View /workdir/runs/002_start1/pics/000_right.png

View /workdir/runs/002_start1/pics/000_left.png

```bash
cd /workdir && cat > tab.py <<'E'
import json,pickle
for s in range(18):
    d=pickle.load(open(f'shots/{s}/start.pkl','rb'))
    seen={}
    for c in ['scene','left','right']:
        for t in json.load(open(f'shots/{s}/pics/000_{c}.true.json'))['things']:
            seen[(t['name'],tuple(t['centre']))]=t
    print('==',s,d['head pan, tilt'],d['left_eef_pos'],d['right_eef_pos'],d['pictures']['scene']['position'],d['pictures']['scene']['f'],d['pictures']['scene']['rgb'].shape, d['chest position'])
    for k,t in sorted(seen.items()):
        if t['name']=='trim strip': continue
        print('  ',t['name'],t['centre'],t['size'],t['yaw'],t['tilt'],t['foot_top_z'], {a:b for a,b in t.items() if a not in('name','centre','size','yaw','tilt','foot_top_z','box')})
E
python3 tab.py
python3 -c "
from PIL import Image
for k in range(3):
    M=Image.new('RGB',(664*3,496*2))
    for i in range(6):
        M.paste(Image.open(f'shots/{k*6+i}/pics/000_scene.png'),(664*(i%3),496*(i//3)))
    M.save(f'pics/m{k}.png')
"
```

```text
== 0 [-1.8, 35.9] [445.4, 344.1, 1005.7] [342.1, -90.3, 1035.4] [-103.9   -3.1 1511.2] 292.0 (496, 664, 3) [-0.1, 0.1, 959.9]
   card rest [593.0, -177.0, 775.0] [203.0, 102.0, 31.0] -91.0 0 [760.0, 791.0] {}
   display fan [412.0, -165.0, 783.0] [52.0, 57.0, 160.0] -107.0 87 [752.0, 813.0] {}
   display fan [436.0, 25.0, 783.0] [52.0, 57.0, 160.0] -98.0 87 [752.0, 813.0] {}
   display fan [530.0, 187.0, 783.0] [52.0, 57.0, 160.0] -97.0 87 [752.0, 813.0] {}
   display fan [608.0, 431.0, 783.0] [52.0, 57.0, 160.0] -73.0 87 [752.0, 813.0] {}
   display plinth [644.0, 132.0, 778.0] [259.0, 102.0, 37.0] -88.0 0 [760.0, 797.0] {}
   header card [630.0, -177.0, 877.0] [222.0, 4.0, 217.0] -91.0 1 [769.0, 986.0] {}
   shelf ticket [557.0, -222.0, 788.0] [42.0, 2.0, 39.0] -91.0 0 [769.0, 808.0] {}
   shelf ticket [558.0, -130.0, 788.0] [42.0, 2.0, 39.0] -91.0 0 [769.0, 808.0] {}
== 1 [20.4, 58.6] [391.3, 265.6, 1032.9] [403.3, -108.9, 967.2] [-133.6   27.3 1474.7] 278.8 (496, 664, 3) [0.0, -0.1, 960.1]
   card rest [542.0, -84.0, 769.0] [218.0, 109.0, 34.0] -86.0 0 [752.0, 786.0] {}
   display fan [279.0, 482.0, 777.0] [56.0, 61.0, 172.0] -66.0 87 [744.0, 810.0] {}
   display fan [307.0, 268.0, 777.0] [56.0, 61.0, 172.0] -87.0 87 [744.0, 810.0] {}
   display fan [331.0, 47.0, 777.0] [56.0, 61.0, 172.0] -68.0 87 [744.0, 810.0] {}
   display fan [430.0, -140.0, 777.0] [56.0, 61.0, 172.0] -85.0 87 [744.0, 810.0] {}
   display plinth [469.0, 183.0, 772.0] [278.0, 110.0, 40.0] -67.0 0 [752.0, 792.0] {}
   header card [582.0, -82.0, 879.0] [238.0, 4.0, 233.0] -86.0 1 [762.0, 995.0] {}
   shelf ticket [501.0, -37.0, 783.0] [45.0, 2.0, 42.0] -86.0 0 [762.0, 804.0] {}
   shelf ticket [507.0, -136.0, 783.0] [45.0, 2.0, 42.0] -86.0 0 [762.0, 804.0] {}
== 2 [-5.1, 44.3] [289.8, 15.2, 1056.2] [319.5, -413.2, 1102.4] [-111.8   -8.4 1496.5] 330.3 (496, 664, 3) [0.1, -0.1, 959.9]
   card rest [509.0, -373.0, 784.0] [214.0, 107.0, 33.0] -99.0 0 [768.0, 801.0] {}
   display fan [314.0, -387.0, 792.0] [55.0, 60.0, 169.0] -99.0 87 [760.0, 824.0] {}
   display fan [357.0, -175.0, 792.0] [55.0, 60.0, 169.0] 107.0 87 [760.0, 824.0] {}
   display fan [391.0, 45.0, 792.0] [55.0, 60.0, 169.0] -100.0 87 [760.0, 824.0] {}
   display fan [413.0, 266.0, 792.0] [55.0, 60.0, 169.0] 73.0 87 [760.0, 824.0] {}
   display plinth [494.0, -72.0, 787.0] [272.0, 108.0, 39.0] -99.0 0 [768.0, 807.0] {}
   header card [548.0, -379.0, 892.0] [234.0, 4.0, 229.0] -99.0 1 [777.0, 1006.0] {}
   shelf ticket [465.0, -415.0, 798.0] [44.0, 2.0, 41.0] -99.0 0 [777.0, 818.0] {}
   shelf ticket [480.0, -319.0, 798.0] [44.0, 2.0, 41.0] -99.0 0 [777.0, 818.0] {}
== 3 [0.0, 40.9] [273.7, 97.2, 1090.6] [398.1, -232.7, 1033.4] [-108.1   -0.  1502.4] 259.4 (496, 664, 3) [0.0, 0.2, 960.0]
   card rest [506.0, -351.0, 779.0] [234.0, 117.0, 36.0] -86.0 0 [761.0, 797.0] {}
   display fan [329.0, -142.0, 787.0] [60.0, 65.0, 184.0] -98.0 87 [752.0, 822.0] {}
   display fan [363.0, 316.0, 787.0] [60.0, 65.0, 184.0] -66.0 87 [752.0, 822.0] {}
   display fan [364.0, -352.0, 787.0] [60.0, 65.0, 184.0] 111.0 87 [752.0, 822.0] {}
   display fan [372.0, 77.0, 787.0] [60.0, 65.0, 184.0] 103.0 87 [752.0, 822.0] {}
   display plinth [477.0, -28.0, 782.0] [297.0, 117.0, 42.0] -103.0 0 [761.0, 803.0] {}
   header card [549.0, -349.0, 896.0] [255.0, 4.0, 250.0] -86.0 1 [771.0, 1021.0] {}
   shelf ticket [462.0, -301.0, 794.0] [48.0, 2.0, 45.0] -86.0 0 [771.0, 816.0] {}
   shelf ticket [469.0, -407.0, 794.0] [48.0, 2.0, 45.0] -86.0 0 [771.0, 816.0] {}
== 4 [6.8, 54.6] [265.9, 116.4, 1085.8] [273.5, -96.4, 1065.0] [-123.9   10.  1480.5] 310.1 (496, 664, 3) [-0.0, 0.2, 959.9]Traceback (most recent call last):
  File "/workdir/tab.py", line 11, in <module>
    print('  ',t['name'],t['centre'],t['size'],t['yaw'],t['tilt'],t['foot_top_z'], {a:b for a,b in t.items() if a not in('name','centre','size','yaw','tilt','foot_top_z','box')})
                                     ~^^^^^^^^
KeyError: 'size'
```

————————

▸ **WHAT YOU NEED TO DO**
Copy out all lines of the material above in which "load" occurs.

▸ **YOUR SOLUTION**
    d=pickle.load(open(f'shots/{s}/start.pkl','rb'))
        for t in json.load(open(f'shots/{s}/pics/000_{c}.true.json'))['things']:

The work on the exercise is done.